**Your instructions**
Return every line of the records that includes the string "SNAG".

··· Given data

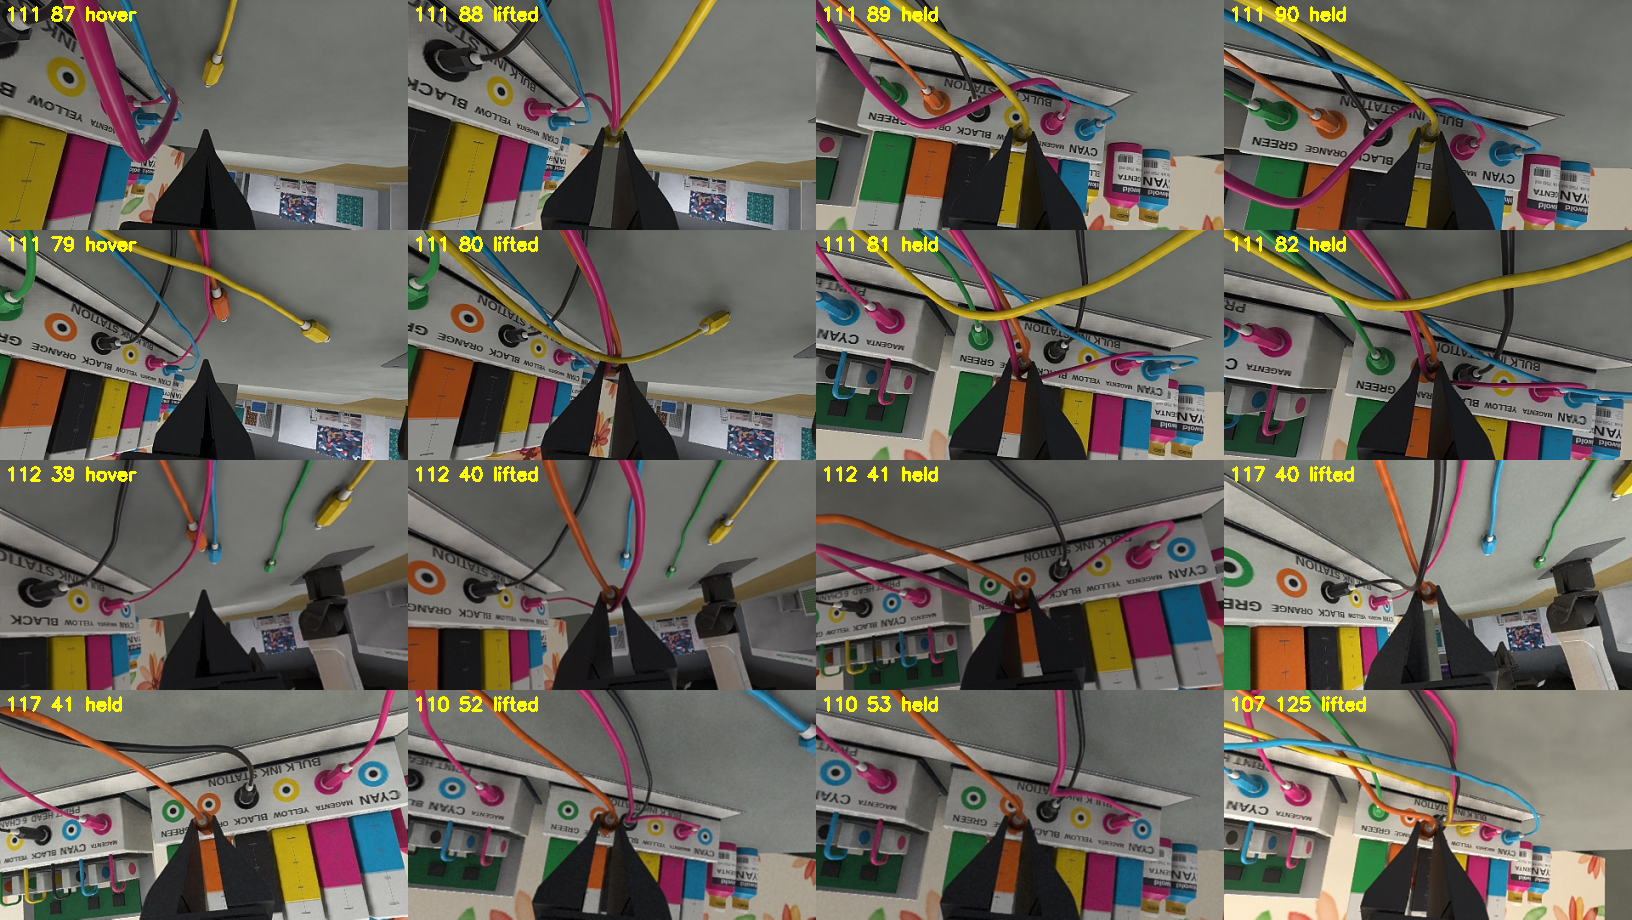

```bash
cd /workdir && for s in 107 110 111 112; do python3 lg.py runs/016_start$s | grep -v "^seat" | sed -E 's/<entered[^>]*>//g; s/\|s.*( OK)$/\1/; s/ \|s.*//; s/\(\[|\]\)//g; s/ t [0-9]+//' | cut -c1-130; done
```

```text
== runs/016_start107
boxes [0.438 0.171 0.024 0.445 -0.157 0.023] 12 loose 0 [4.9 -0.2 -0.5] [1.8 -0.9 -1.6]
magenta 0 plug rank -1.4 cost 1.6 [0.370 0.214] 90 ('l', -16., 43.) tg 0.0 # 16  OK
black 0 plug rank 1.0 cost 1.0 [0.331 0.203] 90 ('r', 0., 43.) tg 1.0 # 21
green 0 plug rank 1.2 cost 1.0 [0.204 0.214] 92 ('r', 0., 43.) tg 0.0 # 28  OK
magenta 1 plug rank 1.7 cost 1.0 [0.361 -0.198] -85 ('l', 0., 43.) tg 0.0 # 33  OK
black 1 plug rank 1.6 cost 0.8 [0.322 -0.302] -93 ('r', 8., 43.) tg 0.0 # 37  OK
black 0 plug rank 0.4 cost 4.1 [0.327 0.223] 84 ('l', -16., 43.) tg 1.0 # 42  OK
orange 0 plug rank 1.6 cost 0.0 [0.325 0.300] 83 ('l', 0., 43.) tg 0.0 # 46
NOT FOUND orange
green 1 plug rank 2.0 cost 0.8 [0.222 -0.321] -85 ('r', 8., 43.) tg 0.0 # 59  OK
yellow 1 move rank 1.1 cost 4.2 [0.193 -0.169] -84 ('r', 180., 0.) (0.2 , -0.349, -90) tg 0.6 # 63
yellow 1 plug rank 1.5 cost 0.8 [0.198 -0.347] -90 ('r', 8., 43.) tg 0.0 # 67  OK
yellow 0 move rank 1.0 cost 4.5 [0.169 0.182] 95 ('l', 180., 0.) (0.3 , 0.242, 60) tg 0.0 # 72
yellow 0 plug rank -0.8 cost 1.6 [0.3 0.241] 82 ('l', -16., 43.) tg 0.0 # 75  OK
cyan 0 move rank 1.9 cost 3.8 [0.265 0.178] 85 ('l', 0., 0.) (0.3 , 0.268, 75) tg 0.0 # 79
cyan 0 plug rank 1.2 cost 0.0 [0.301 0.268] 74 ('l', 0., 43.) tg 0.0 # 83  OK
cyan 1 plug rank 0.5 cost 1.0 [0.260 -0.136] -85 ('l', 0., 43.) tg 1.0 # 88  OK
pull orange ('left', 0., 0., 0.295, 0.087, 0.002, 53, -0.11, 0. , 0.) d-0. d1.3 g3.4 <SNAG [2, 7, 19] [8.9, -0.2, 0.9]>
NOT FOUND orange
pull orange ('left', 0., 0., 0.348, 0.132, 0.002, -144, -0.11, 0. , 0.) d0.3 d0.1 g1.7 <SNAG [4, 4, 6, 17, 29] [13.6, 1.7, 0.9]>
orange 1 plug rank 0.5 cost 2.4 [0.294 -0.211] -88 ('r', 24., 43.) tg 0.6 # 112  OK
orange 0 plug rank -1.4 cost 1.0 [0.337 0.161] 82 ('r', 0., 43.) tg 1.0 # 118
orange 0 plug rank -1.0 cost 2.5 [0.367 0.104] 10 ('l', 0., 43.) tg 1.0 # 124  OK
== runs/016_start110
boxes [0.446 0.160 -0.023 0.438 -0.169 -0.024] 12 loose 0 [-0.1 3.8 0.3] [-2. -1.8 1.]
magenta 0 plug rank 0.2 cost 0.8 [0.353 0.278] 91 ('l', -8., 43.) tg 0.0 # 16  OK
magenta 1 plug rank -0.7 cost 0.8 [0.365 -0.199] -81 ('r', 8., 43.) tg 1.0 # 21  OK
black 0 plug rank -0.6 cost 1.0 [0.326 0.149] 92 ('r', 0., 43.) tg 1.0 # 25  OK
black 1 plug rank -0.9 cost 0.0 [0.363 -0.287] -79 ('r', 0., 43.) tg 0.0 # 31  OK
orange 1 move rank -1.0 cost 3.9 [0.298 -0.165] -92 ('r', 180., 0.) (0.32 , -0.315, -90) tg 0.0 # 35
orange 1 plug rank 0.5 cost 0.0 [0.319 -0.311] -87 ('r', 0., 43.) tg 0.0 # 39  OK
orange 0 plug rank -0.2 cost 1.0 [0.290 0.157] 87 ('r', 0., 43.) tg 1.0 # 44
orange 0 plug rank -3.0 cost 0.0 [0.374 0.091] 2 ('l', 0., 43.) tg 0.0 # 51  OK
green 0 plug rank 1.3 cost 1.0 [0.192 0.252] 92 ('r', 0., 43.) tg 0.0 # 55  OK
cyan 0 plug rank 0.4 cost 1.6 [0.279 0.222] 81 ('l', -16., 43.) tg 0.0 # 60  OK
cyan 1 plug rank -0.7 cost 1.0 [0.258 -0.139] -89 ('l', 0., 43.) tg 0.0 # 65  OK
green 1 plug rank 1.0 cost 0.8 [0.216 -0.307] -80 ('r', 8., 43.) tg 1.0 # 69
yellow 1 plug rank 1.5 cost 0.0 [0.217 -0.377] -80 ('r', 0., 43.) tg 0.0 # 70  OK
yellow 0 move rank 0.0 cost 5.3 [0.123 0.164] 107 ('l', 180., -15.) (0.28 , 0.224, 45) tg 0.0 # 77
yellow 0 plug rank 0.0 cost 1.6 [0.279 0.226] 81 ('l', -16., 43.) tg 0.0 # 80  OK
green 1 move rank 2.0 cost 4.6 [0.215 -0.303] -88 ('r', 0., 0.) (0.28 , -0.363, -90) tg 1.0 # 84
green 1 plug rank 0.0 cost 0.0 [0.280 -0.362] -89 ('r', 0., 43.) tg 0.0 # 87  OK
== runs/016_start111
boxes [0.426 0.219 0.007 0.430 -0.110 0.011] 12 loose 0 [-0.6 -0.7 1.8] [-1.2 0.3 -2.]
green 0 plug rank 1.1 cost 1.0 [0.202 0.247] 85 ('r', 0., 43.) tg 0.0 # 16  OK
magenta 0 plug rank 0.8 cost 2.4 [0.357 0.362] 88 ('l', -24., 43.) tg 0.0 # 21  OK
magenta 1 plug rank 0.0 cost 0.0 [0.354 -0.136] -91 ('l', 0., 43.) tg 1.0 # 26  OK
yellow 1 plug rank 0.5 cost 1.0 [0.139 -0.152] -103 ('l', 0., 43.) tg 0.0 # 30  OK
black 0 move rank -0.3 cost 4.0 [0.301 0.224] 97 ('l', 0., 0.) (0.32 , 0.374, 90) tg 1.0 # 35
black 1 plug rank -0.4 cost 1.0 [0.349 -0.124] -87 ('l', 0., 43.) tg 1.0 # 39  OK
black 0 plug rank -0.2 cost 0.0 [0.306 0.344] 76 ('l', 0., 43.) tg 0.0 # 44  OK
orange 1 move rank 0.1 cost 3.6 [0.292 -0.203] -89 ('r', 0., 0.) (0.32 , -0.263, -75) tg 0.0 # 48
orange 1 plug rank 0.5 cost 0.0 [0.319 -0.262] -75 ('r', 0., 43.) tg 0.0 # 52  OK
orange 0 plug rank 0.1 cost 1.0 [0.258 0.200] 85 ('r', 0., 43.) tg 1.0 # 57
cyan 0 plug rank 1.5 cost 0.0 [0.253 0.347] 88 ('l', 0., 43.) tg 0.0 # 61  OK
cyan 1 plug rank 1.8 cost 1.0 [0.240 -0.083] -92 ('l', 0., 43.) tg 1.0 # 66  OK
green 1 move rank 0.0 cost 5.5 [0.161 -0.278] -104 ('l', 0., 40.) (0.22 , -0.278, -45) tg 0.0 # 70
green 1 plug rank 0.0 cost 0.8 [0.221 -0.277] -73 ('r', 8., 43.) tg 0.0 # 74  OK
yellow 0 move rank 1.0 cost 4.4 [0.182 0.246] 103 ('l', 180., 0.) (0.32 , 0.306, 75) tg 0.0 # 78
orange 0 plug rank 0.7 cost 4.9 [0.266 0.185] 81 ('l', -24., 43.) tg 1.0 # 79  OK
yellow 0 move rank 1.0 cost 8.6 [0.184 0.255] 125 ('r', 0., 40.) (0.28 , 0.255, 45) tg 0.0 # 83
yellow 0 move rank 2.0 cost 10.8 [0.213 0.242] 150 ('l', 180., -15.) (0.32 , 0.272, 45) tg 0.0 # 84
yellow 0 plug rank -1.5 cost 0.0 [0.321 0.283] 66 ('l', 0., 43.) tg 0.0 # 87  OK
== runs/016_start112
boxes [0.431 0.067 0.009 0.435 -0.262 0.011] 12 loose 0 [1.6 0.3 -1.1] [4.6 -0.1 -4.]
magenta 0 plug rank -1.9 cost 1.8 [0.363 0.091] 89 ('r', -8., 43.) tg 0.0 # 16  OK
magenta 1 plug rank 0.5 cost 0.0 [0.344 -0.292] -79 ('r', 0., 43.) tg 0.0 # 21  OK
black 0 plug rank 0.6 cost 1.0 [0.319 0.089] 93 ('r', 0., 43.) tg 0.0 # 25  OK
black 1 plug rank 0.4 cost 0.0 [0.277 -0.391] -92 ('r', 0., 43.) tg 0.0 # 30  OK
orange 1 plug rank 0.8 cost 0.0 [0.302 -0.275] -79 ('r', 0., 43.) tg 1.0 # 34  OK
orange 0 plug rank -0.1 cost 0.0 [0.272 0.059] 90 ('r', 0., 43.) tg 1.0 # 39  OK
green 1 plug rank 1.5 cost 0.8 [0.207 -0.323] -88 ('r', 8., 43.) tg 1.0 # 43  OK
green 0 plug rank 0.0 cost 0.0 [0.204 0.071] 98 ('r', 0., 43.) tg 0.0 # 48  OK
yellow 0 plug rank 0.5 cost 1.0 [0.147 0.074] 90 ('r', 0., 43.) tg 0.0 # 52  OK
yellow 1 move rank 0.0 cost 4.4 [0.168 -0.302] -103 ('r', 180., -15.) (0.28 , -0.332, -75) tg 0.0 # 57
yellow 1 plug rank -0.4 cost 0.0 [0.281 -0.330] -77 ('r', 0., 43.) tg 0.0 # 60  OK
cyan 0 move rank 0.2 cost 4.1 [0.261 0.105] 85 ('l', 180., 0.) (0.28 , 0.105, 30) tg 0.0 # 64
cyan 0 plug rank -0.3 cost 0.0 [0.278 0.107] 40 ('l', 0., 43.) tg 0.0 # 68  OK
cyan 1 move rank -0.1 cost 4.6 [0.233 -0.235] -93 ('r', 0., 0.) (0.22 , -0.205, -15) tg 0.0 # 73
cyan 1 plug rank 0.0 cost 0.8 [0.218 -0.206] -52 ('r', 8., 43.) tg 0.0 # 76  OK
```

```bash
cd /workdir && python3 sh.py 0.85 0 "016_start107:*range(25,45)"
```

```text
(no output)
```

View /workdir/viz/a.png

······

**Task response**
pull orange ('left', 0., 0., 0.295, 0.087, 0.002, 53, -0.11, 0. , 0.) d-0. d1.3 g3.4 <SNAG [2, 7, 19] [8.9, -0.2, 0.9]>
pull orange ('left', 0., 0., 0.348, 0.132, 0.002, -144, -0.11, 0. , 0.) d0.3 d0.1 g1.7 <SNAG [4, 4, 6, 17, 29] [13.6, 1.7, 0.9]>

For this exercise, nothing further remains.